The buildings are located at the Reichsstraße leading to Dornbirn. The place belongs to the district of Levis in the cadastral community Altenstadt. In the south, the neighboring building next to the main building is the Catholic Church of St. Magdalena.

== History ==
The Sickhouse was first built in the 14th century as a leprosy house far outside the then city of Feldkirch. The Magdalenenkirche next to the infirmary also dates back to the same century. It is reported that the Magdalenen church suffered severe damage in a fire in 1557. The Sickhouse might be damaged or destroyed in the same fire.
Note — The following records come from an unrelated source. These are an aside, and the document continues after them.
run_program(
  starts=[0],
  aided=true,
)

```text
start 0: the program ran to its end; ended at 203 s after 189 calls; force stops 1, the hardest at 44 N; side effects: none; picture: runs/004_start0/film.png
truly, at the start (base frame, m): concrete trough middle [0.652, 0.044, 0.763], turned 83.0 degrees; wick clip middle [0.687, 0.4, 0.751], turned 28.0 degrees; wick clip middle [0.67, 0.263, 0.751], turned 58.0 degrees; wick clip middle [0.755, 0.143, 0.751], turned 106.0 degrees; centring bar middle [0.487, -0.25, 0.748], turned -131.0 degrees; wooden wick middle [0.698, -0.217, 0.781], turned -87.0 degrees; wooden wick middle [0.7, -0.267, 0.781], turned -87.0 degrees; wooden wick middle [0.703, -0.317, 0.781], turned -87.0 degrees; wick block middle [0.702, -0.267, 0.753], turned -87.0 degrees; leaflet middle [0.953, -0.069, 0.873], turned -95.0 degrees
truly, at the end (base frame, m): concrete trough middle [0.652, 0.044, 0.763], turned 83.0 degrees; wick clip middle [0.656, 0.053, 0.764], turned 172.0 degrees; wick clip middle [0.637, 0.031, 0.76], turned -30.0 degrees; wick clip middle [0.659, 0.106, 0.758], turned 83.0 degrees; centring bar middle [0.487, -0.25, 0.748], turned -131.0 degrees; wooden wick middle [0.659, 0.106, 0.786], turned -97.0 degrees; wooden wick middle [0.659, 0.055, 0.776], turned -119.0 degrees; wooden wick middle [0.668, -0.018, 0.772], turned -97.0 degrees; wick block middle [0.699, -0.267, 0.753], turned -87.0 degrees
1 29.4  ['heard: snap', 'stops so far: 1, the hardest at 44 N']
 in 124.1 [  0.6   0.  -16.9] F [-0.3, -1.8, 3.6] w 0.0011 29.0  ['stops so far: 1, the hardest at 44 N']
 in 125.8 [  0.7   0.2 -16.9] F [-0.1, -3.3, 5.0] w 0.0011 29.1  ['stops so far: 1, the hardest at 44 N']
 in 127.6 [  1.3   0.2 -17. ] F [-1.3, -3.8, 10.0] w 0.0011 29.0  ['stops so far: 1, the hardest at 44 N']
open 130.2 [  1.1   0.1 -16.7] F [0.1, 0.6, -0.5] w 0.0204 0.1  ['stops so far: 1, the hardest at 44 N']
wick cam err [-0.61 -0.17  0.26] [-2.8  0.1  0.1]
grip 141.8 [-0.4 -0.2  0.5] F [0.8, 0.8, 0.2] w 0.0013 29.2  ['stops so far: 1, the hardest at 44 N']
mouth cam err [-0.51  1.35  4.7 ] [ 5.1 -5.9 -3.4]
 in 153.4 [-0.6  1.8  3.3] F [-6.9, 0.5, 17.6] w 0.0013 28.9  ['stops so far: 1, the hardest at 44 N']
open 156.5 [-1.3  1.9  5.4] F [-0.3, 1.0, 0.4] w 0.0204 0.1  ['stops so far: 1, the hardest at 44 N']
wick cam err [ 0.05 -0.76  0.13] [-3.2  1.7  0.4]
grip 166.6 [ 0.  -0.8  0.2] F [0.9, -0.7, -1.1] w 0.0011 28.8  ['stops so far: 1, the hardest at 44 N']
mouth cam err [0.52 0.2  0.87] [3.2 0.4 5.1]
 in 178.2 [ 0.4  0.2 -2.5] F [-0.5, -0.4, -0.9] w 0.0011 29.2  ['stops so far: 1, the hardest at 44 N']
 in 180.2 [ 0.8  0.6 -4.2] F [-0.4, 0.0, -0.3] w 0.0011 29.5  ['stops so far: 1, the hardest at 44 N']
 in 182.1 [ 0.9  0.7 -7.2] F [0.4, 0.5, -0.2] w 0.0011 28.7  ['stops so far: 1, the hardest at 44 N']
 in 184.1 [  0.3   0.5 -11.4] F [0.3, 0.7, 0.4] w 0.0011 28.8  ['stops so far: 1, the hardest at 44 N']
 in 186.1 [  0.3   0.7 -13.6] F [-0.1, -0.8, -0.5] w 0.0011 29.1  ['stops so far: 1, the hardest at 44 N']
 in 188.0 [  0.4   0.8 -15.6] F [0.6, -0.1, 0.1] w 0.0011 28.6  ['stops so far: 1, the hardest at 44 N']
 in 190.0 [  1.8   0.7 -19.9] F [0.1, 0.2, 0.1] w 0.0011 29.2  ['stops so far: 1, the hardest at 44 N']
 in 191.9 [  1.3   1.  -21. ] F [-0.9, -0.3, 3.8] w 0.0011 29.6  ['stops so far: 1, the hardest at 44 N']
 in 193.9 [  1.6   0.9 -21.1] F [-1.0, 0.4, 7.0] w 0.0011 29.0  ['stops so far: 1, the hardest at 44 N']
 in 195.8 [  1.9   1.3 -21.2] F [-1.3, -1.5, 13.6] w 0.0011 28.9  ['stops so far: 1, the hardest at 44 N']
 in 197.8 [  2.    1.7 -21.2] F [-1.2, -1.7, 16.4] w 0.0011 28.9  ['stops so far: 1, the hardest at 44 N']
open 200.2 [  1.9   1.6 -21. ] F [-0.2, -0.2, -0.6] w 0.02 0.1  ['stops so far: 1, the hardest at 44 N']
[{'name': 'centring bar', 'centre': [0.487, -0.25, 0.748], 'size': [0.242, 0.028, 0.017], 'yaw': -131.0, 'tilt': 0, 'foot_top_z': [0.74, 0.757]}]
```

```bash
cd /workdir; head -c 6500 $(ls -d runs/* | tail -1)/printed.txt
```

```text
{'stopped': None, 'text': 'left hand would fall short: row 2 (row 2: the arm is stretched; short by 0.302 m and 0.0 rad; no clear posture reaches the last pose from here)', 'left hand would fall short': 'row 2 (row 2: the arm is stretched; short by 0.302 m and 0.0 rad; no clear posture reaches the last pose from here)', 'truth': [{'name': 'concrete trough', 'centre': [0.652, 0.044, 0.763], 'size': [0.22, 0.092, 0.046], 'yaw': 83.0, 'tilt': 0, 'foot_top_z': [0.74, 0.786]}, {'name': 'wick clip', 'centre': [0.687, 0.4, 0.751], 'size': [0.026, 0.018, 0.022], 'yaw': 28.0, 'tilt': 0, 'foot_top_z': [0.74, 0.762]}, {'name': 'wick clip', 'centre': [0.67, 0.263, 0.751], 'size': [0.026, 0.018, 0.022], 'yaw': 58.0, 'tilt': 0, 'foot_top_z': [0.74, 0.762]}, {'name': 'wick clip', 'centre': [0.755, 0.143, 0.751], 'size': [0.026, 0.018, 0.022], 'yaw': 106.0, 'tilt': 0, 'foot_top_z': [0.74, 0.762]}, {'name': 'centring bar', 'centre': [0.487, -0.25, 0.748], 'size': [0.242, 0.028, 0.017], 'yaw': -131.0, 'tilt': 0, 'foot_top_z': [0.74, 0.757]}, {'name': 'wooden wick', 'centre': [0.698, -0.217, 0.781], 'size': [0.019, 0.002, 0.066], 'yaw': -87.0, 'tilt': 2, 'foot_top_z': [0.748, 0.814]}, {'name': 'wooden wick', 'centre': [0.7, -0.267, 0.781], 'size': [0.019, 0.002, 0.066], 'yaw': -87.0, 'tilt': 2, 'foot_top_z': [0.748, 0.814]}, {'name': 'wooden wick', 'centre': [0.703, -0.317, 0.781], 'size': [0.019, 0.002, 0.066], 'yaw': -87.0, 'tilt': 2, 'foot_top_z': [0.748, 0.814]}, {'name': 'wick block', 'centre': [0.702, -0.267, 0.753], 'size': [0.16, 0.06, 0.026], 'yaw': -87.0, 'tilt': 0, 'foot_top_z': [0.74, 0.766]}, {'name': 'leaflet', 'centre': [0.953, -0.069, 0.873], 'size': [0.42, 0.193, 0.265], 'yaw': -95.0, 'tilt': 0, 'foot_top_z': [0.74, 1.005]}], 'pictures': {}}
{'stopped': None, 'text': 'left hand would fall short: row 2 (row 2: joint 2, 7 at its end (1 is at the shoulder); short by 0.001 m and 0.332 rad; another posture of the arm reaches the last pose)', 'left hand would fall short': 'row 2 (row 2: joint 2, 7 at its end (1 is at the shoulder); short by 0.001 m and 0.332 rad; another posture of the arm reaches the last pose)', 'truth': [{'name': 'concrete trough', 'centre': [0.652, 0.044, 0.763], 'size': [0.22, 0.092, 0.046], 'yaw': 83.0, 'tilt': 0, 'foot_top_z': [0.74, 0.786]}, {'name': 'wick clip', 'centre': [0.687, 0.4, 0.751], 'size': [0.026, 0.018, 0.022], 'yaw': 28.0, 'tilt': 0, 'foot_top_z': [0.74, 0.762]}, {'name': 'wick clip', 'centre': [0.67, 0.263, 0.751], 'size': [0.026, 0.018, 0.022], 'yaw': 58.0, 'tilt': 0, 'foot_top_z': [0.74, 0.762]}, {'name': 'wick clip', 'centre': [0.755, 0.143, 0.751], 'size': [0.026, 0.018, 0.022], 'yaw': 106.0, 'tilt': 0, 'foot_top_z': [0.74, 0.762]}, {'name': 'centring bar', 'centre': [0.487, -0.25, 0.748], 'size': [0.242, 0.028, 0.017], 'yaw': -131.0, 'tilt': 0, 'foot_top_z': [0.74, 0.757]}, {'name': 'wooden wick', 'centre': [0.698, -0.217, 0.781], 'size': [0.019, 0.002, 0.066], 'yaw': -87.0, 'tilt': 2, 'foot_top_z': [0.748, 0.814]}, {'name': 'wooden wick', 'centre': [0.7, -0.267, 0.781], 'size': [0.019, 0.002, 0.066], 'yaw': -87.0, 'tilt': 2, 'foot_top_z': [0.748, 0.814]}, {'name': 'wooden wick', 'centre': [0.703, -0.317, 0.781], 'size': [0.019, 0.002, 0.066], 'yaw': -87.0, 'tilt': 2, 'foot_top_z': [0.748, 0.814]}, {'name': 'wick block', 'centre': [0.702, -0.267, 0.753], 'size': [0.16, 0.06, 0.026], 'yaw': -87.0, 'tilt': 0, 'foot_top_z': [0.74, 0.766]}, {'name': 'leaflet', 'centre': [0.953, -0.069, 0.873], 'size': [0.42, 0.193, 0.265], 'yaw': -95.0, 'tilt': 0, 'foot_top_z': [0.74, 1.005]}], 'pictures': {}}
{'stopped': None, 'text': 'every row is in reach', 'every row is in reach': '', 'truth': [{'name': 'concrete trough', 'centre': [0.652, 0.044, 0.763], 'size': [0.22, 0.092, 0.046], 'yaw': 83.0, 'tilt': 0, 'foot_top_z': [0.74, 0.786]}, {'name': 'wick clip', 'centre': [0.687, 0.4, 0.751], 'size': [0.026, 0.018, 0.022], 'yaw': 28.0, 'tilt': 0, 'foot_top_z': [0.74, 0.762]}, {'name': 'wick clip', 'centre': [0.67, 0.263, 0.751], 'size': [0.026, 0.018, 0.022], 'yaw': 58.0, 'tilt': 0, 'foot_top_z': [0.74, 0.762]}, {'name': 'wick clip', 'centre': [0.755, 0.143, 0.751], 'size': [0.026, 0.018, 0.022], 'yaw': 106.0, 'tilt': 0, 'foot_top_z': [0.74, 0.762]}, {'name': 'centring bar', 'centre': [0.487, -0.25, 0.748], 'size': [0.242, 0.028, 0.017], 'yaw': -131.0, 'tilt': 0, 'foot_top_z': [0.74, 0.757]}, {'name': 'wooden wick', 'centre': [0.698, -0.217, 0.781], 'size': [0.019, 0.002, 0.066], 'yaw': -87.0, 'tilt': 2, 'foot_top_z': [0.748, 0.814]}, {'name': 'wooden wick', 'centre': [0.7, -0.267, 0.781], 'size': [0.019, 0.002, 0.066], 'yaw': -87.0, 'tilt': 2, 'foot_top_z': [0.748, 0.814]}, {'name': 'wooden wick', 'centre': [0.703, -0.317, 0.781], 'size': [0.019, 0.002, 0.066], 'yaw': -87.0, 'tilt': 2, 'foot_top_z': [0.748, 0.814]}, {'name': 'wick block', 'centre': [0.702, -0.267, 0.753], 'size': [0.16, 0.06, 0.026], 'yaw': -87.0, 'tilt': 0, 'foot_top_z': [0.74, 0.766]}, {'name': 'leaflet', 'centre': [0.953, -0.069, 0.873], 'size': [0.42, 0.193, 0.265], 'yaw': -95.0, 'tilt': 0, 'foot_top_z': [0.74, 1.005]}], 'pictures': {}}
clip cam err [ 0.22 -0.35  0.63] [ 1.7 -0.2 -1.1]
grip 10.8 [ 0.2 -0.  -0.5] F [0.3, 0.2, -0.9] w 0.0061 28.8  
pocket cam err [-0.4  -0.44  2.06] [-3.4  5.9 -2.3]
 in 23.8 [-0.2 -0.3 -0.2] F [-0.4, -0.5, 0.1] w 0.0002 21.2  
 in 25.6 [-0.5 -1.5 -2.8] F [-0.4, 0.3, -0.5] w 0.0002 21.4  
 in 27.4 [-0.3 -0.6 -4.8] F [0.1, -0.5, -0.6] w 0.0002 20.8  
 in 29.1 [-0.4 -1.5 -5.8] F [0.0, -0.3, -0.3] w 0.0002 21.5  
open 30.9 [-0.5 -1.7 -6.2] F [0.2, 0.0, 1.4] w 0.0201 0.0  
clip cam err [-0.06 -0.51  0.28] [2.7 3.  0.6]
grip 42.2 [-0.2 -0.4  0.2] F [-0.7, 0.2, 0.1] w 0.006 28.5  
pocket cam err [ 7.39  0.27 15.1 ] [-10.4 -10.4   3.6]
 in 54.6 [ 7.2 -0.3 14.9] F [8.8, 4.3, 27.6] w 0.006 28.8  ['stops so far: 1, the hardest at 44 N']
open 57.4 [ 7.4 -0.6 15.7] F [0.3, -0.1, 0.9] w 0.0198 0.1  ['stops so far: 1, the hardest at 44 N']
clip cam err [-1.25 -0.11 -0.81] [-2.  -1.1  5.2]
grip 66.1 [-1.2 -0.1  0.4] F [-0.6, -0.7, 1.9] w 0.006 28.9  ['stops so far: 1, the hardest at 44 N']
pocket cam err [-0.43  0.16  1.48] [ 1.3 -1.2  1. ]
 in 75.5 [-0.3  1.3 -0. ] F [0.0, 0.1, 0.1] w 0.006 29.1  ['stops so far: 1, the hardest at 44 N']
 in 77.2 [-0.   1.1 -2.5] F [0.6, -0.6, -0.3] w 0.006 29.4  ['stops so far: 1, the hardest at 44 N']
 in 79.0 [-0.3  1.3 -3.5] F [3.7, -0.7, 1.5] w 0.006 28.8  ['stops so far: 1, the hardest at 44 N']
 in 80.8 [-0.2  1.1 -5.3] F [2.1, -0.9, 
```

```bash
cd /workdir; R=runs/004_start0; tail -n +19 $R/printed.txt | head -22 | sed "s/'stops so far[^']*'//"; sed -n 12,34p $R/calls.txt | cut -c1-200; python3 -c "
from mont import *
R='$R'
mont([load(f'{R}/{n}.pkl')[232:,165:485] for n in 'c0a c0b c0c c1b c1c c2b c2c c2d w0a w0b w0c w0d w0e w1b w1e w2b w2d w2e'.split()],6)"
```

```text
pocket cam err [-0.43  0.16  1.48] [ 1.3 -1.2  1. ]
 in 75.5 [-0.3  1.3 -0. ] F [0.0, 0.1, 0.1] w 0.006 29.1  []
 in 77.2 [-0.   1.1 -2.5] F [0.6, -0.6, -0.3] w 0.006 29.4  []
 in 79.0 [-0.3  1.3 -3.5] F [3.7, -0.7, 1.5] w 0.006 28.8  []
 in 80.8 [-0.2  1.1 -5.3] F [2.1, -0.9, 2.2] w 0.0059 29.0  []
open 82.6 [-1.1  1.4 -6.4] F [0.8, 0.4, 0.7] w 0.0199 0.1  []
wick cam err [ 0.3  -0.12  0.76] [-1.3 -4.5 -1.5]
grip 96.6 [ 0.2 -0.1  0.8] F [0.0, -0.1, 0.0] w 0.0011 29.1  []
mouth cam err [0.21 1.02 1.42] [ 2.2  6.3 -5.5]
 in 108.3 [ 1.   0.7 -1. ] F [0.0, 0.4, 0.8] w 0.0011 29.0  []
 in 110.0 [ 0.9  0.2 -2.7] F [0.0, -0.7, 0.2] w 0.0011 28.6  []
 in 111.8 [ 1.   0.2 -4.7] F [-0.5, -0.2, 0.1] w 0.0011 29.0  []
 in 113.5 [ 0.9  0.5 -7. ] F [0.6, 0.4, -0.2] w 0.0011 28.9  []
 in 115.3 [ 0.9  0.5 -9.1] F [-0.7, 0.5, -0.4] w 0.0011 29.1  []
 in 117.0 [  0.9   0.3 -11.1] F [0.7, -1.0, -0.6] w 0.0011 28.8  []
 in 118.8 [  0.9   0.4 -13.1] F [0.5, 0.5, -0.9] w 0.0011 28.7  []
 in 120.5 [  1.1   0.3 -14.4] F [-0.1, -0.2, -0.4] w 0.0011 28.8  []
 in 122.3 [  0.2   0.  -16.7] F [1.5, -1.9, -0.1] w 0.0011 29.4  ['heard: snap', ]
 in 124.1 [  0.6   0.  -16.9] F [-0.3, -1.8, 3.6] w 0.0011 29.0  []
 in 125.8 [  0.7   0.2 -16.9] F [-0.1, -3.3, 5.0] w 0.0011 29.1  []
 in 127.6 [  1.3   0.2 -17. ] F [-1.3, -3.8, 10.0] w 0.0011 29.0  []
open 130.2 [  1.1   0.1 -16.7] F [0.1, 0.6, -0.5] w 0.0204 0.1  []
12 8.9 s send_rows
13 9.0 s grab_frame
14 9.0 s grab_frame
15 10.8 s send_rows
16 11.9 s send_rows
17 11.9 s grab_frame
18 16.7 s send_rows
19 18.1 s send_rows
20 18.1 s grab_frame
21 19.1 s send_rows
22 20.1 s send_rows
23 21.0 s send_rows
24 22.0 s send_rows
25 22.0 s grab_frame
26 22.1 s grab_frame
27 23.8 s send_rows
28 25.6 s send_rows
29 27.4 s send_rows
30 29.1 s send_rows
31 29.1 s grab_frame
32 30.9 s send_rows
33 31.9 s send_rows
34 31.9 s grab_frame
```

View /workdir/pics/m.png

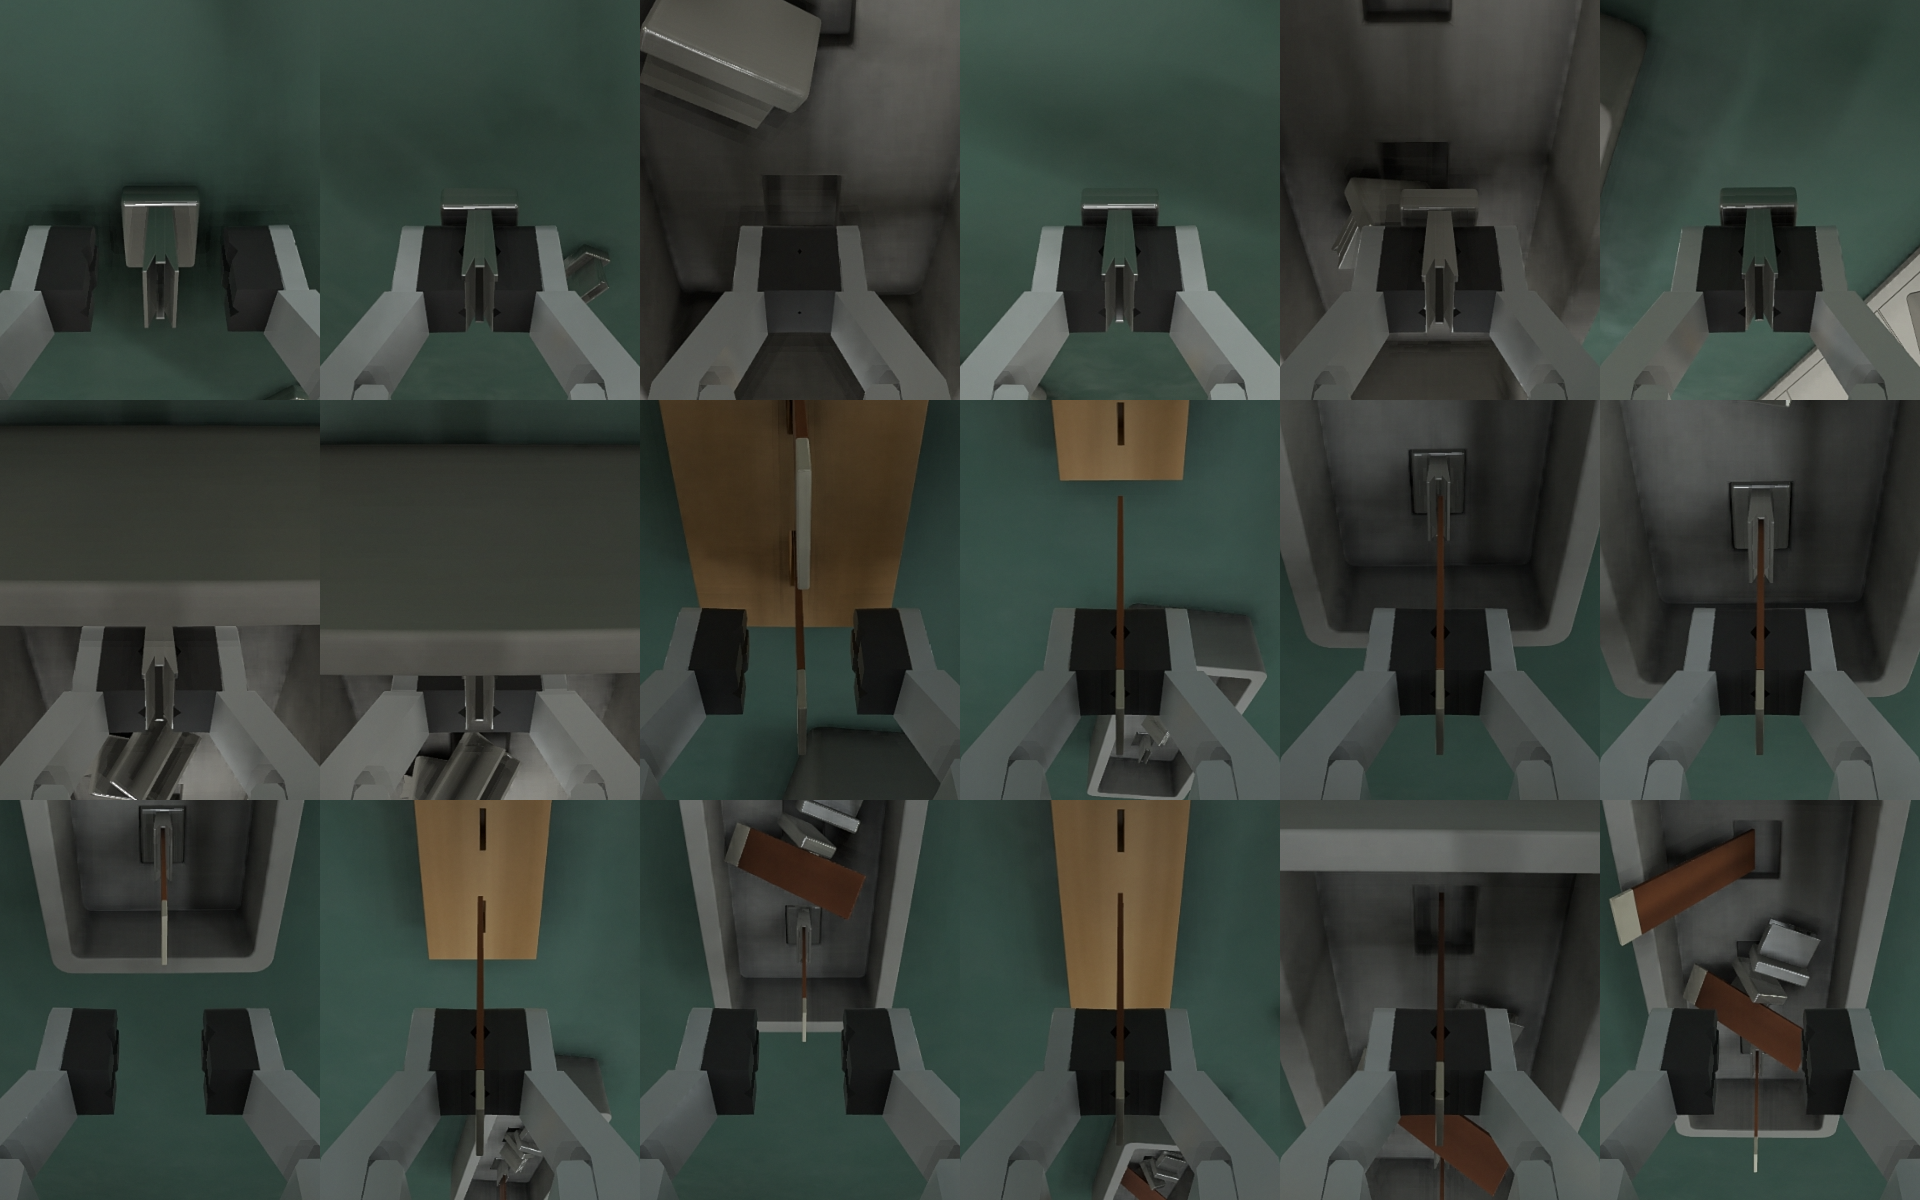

The leprosy house was rebuilt in the late 16th or early 17th century. At this time the oldest parts of today's building are dated. The building was probably extended in the 17th century by an extension to the east and an annex on the north side. The timber-framed facade it is an exceptional piece of architecture. Timber-framed houses only appear in Vorarlberg,

The building was used for a short time as an emergency shelter for education, after the Feldkirch high school was damaged in a major fire on 6 August 1697. The maintenance of the Sickhouse was supported by meadows and fields in the vicinity of the building. In 1847, they were sold to a local manufacturer.

In the 20th century, the house served as accommodation for impoverished families. Since April 13, 1985 a youth hostel had been opened, said to be one of the finest in Vorarlberg. The outhouse was converted to a shelter for the bus stop. An underpass is leading to the other side of the Reichsstraße, where a modern bus stop was built using glass and concrete. located in front and the entrance for an underpass on the other side of the Reichsstraße.